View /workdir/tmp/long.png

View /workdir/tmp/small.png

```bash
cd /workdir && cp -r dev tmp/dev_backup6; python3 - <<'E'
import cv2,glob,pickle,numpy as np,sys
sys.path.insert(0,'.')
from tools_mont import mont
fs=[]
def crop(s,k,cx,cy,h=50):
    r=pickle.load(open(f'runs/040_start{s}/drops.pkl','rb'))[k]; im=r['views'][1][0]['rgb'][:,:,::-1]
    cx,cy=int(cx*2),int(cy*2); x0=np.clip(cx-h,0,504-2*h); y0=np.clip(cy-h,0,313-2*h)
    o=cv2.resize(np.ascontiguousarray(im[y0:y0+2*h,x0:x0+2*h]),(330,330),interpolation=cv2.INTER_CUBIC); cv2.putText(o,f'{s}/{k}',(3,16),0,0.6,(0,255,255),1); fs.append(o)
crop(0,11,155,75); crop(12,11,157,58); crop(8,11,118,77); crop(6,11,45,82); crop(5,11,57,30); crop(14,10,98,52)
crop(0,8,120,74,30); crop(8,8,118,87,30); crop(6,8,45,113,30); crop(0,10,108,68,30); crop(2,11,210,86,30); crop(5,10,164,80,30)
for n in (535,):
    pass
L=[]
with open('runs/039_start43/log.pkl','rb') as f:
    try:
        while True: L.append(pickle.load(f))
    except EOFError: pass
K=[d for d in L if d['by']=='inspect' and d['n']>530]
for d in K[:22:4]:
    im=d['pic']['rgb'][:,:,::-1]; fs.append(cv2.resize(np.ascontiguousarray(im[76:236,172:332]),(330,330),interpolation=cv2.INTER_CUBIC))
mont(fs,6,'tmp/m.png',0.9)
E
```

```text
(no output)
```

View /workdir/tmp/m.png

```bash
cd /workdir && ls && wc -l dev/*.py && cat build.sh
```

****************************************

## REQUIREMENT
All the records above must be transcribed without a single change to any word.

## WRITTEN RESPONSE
View /workdir/tmp/long.png

View /workdir/tmp/small.png

```bash
cd /workdir && cp -r dev tmp/dev_backup6; python3 - <<'E'
import cv2,glob,pickle,numpy as np,sys
sys.path.insert(0,'.')
from tools_mont import mont
fs=[]
def crop(s,k,cx,cy,h=50):
    r=pickle.load(open(f'runs/040_start{s}/drops.pkl','rb'))[k]; im=r['views'][1][0]['rgb'][:,:,::-1]
    cx,cy=int(cx*2),int(cy*2); x0=np.clip(cx-h,0,504-2*h); y0=np.clip(cy-h,0,313-2*h)
    o=cv2.resize(np.ascontiguousarray(im[y0:y0+2*h,x0:x0+2*h]),(330,330),interpolation=cv2.INTER_CUBIC); cv2.putText(o,f'{s}/{k}',(3,16),0,0.6,(0,255,255),1); fs.append(o)
crop(0,11,155,75); crop(12,11,157,58); crop(8,11,118,77); crop(6,11,45,82); crop(5,11,57,30); crop(14,10,98,52)
crop(0,8,120,74,30); crop(8,8,118,87,30); crop(6,8,45,113,30); crop(0,10,108,68,30); crop(2,11,210,86,30); crop(5,10,164,80,30)
for n in (535,):
    pass
L=[]
with open('runs/039_start43/log.pkl','rb') as f:
    try:
        while True: L.append(pickle.load(f))
    except EOFError: pass
K=[d for d in L if d['by']=='inspect' and d['n']>530]
for d in K[:22:4]:
    im=d['pic']['rgb'][:,:,::-1]; fs.append(cv2.resize(np.ascontiguousarray(im[76:236,172:332]),(330,330),interpolation=cv2.INTER_CUBIC))
mont(fs,6,'tmp/m.png',0.9)
E
```

```text
(no output)
```

View /workdir/tmp/m.png

```bash
cd /workdir && ls && wc -l dev/*.py && cat build.sh
```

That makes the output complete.